Waktu kami di Australia dan New zealand, seminggu mengelilingi pulau itu memakai mobil, memang tidak banyak tanjakkan dan tidak banyak kelokkan dan juga tidak banyak bertemu dengan mobil-mobil di sepanjang pulau itu. Jalannyapun bagus dan banyak yang lurus. Tapi sopirnya, sopirnya itu selalu dan sangat hati-hati. Dia sadar di tangannya banyak menompang nyawa penompang. Sedikit saja kekeliruan dan kelalaiannya akan berakibat fatal bagi penompangnya. Kalau ada saja mobil yang akan mendahului, dengan segera sang sopir ini memperlambat kendaraannya, lalu menepi ke pinggir jalan.
Di kampung saya, sudah memekik klakson dibelakangnya pertanda ada yang ingin mendahului, tidak di berinya jalan dan kesempatan, bahkan gas makin di tancapnya, kalau ada yang berniat mau memotong. Tidak jarang saling mengadu kekuatan mesin mobil dan ber pacu-pacu di jalan raya, seperti jalan raya itu dia yang punya.
Dia tak mau tahu, mungkin orang yang ingin mendahului ini karena ada keperluan yang mendadak, ingin menolong orang yang sedang kesakitan mau melahirkan, atau sedang membawa orang sakit dan ber macam-macam keperluan yang harus diburukannya. Kedua mobil itu berlomba, tidak mau kalah, sehingga resiko untuk berlanggar tak dapat di elakkan. Maka kalau di hitung-hitung, lebih tinggi angka kematian yang di sebabkan kecelakaan daripada yang di sebabkan oleh karena peperangan. Kasihan demikian banyak nyawa yang melayang, hanya karena kecerobohan dan ke tidak sabaran pengemudi.
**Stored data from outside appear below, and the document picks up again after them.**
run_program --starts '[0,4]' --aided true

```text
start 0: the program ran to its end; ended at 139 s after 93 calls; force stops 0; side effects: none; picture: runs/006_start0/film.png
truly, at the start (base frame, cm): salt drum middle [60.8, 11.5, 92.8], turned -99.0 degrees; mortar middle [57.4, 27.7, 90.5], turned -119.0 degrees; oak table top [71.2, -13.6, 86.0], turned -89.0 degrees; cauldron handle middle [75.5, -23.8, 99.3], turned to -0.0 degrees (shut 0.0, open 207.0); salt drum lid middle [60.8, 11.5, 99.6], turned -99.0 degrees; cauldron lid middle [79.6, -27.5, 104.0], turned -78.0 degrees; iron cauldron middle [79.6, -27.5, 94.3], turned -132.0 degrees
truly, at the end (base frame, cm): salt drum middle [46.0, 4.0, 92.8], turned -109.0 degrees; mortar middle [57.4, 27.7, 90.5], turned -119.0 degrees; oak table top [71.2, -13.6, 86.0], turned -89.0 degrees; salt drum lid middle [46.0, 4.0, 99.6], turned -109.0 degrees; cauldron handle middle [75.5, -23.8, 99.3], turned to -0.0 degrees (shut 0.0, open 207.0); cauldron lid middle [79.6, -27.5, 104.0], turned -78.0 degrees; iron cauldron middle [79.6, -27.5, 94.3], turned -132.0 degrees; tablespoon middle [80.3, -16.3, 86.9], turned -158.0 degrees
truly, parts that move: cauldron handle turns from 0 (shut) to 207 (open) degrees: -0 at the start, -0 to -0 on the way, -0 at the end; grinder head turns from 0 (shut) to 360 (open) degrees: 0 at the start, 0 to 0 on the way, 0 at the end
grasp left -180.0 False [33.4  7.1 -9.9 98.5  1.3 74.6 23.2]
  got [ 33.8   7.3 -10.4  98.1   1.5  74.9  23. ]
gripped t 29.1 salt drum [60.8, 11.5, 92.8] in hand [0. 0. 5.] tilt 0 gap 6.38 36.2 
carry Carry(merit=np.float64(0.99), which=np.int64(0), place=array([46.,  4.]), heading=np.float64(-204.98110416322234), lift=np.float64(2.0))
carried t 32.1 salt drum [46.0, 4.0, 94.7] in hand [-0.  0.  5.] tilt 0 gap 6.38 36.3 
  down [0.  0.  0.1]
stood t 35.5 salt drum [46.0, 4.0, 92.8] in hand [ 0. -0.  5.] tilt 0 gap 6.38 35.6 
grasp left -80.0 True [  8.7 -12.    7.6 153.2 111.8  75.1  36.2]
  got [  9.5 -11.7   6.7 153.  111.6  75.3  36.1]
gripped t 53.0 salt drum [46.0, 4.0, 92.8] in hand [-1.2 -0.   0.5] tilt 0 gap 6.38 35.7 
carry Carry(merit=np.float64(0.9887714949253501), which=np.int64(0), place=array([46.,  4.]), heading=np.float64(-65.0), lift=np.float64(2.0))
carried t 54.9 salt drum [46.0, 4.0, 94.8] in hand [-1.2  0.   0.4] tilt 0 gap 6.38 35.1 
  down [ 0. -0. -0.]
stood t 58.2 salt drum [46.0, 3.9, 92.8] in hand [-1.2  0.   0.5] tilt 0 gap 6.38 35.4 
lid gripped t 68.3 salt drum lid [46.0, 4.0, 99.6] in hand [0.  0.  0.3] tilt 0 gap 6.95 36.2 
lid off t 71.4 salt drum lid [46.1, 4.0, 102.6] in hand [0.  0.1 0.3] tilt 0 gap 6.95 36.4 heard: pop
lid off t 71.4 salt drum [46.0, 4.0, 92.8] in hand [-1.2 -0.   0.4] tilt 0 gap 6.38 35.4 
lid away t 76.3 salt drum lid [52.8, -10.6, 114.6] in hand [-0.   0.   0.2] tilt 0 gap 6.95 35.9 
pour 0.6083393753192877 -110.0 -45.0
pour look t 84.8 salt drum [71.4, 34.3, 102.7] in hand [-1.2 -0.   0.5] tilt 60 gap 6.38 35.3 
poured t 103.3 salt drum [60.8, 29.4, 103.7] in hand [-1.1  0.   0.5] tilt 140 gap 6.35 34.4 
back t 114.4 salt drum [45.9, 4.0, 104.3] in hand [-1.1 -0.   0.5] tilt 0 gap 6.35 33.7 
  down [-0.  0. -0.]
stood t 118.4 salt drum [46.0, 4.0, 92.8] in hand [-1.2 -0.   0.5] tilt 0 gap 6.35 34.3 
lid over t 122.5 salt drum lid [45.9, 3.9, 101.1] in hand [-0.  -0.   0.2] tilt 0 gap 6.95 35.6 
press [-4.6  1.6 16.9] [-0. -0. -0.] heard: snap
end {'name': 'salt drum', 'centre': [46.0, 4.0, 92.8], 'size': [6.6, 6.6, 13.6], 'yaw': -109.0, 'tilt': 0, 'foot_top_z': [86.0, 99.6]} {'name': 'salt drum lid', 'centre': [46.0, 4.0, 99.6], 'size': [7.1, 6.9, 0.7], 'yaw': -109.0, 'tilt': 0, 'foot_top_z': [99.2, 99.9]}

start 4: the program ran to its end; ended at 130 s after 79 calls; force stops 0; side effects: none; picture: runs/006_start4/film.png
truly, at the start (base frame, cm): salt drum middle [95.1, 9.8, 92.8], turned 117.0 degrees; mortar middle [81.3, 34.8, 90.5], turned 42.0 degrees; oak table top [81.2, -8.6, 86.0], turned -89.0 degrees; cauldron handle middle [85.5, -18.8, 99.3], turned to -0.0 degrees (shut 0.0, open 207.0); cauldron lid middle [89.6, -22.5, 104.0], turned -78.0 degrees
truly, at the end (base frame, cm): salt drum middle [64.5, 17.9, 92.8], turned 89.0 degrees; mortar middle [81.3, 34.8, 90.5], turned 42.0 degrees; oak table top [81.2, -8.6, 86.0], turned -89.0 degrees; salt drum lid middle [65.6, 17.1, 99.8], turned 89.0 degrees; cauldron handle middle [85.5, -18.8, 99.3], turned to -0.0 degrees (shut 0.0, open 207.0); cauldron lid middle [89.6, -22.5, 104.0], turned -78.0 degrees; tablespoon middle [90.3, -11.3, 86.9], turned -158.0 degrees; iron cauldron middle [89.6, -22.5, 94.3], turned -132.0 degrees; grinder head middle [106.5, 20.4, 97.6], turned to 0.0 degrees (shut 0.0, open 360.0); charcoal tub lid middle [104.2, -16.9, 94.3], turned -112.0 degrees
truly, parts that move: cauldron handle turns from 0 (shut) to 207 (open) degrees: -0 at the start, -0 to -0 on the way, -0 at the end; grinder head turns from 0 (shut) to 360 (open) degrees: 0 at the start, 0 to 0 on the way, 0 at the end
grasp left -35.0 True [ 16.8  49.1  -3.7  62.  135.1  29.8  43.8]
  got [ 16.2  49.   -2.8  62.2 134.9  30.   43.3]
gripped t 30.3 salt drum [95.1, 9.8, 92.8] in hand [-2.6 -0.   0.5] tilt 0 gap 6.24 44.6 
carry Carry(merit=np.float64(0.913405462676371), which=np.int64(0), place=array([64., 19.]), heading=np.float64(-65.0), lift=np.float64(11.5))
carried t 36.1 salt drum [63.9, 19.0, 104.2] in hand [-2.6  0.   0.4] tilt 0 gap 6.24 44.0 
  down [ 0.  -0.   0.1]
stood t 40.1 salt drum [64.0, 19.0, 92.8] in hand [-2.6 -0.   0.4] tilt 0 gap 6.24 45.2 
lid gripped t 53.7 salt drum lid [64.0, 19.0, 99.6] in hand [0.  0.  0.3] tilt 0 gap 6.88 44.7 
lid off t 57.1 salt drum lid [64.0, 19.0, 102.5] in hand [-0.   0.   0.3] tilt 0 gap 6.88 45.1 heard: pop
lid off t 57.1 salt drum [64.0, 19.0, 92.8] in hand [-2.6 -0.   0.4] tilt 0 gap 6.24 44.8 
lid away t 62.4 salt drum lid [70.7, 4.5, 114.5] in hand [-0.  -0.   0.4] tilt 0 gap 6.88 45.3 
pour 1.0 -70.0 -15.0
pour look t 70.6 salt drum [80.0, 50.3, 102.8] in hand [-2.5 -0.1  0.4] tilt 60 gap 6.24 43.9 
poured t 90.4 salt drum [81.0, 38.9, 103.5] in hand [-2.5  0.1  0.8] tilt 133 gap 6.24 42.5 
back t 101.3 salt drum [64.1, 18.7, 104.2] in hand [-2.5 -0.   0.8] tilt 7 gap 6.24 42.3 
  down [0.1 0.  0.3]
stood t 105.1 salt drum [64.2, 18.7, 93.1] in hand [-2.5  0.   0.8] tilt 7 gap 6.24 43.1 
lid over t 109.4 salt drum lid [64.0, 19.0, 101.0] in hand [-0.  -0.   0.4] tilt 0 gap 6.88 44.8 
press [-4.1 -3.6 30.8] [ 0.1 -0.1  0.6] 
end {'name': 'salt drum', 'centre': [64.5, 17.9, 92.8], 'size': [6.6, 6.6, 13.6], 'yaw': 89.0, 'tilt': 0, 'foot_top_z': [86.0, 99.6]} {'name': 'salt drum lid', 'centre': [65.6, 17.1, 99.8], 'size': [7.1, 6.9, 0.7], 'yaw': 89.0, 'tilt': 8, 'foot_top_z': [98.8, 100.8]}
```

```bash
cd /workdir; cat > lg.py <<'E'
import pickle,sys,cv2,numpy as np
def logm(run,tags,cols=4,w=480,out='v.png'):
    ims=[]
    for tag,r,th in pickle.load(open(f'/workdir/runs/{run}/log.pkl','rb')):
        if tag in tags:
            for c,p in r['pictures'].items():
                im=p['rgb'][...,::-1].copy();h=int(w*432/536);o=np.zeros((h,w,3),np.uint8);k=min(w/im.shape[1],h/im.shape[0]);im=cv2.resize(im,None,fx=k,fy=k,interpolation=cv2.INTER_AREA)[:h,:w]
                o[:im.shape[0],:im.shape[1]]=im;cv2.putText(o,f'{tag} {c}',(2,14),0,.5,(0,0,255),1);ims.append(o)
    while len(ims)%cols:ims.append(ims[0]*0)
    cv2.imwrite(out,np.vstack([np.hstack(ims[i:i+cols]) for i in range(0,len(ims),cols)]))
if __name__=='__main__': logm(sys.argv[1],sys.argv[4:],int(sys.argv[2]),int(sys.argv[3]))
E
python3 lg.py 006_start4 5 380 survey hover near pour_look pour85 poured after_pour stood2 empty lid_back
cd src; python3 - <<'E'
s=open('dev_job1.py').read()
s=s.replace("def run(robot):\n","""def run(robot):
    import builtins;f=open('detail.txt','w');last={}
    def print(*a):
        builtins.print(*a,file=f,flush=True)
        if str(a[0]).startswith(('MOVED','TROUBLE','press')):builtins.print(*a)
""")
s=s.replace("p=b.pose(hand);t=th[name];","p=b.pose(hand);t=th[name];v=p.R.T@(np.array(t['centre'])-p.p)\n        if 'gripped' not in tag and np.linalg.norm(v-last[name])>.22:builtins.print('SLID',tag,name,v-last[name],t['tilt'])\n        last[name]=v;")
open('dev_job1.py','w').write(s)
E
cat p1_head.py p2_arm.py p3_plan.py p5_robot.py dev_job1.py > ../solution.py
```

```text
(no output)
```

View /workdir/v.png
Pengemudi dia adalah pemimpin didalam mobil yang dikendarainya, di tangannya tergantung keselamatan penompangnya. Dan sebagaimana dan dimanapun; selalu di katakan setiap kamu adalah pemimpin dan setiap pemimpin kelak akan di mintakan pertanggung jawabnya terhadap apa-apa yang di pimpinnya.
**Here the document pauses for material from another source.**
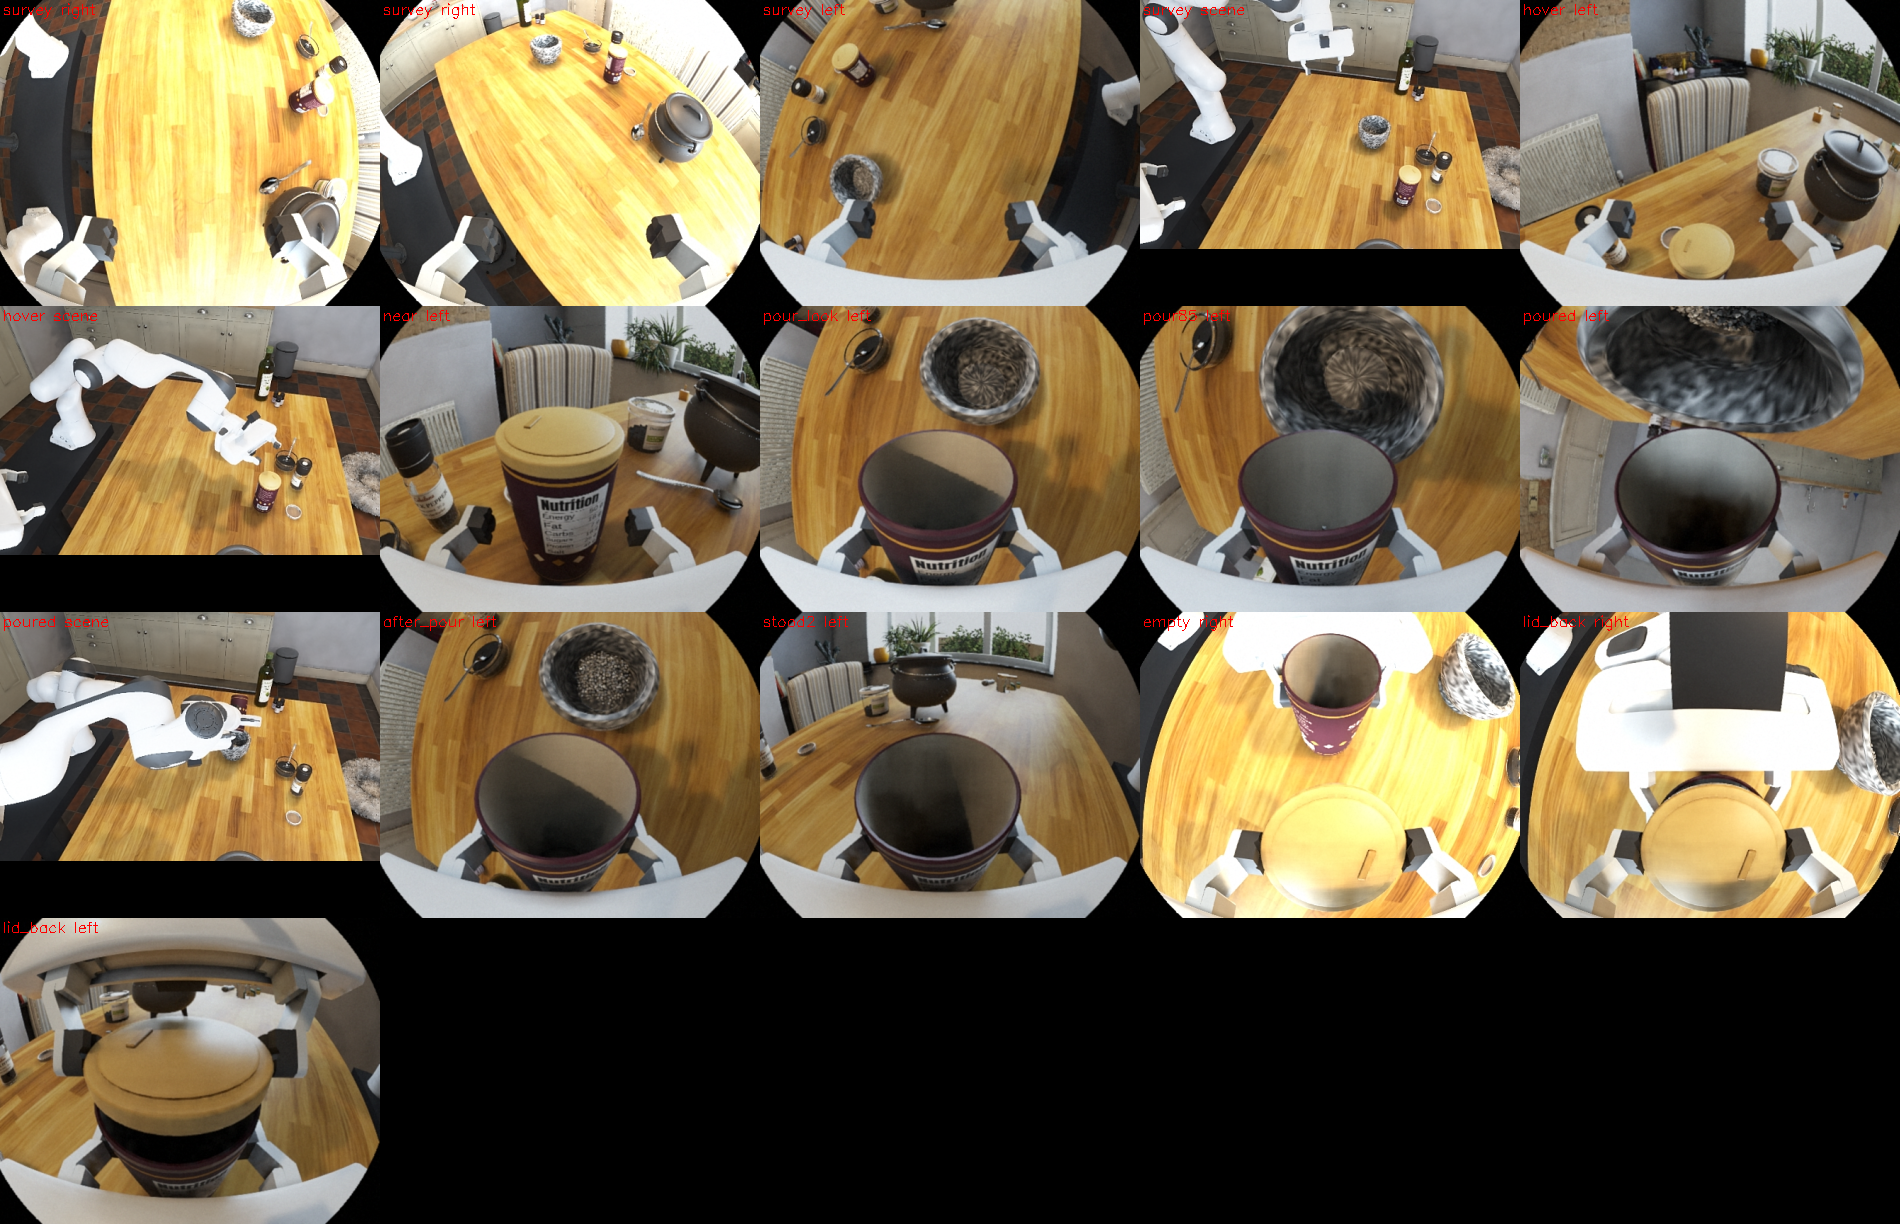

Darah telah menetes di Lembah Anai, serpihan daging telah terserak di mana-mana, bangkai telah bergelimpanggan, baik bangkai manusia maupun bangkai kenderaan. Lembah anai tempat yang indah itu telah lama menjadi saksi bisu tentang kehancuran dan kemusnahan dan ke binasaan.
Belum cukupkah korban-korban yang bergelimpangan itu?. Akankah di tambah dan bertambah banyak juga korban-korban yang akan datang?. Siapa tahu mungkin adik, saudara, teman dan entah siapa lagi, semua kita ndak tahu. Semua korban yang jatuh itu, jadi korban yang sia-sia, hanya karena kelalaian, sekali lagi karena kelalaian.
Tugas kita sebagai penompang di atas kendaraan, agaknya adalah untuk selalu memberi tahu dan mengingatkan kalau-kalau ada sopir yang lalai, lalai akan batas kecepatan, lalai akan rambu-rambu yang di langgar, lalai dan tak ingat bahwa dia sedang bertanggung jawab membawa banyak penompang. Mari sama-sama saling mengingatkan, jangan biarkan sang sopir mengantuk, jangan biarkan sang sopir menerawang dan jangan biarkan dia melalaikan kenderaan yang di percayakan padanya.
Untuk semua itu saya teringat akan sebuah Firman suci_Nya dalam Al-Qur'an surat Yaa Siin ayat 6 :"Agar kamu memberi peringatan kepada kaum yang bapak-bapak mereka belum pernah diberi peringatan, karena itu mereka lalai".